A su alrededor, varios pies se arrastraron ejecutando una complicada danza. Alguien le pisó el trasero, tropezó, gritó «¡Joder!» y luego le dieron una patada en la cadera. Todo sucedía muy lejos. Quizá más tarde le dolería, pero en ese momento no era para tanto.

Unas manos lo agarraron y lo pusieron de pie. Barbie intentó levantar la cabeza, pero en general era más fácil dejarla colgando sin más. Lo empujaron casi a rastras por el pasillo hacia la celda del final, el linóleo verde resbalaba entre sus pies. ¿Qué había dicho Denton arriba? «Tu suite espera.»

Pero dudo que haya bombones en la almohada y que me hayan abierto las sábanas de la cama, pensó Barbie. Tampoco le importaba. Lo único que quería era que lo dejaran solo para lamerse las heridas.

A la entrada de la celda, alguien le puso un zapato en el culo para que se diera más prisa.
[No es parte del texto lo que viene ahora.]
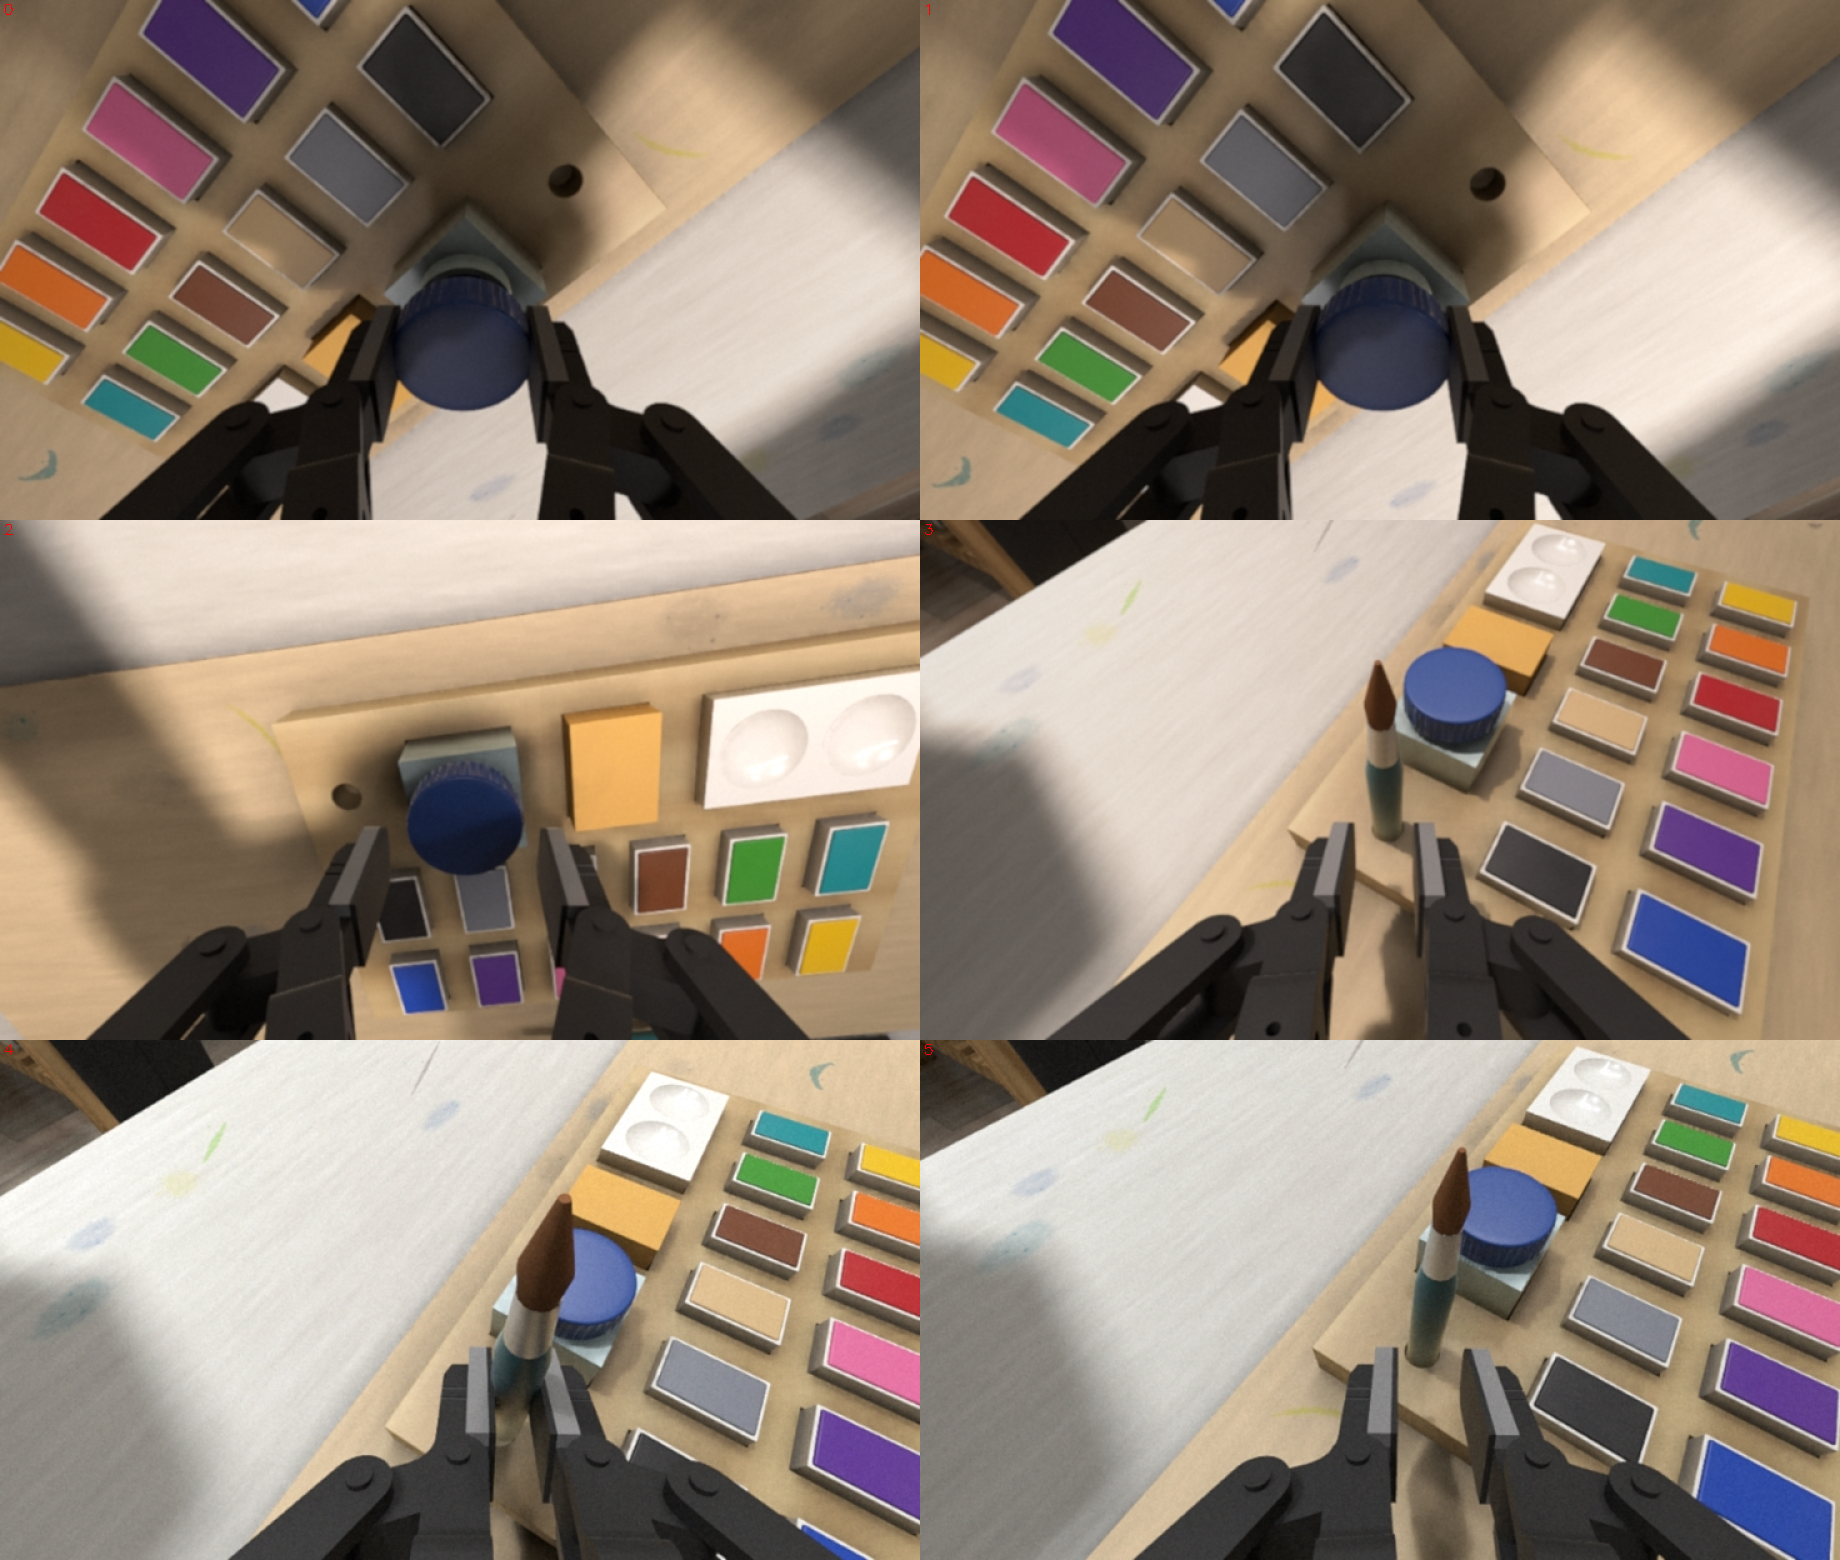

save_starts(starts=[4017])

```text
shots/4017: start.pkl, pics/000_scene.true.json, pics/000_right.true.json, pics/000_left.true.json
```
Voló hacia delante, levantó el brazo derecho para evitar aterrizar de cara contra la pared de bloques de hormigón color verde. Intentó levantar también el brazo izquierdo, pero todavía lo tenía dormido desde el codo hacia abajo. Sin embargo, había conseguido protegerse la cabeza, y eso estaba bien. Rebotó, se tambaleó y después volvió a caer de rodillas, esta vez junto al catre, como si estuviera a punto de rezar antes de acostarse. Detrás de él, la puerta de la celda sonaba mientras se cerraba avanzando por su riel.

Barbie apoyó las manos en el camastro y se incorporó, el brazo izquierdo ya empezaba a funcionar un poco. Se volvió justo a tiempo para ver a Randolph alejándose con un agresivo paso jactancioso; los puños apretados, la cabeza gacha. Más allá de él, Denton estaba desenrollando lo que quedaba del vendaje de Searles mientras este lo fulminaba con la mirada (la fuerza de esa mirada perdía cierta efectividad debido a las gafas de sol, que se sostenían torcidas sobre su nariz). Más allá de los agentes varones, al pie de la escalera, estaban las mujeres. Ambas tenían idéntica expresión de consternación y confusión. El rostro de Linda Everett estaba más pálido que nunca, y Barbie creyó ver el brillo de las lágrimas en sus pestañas.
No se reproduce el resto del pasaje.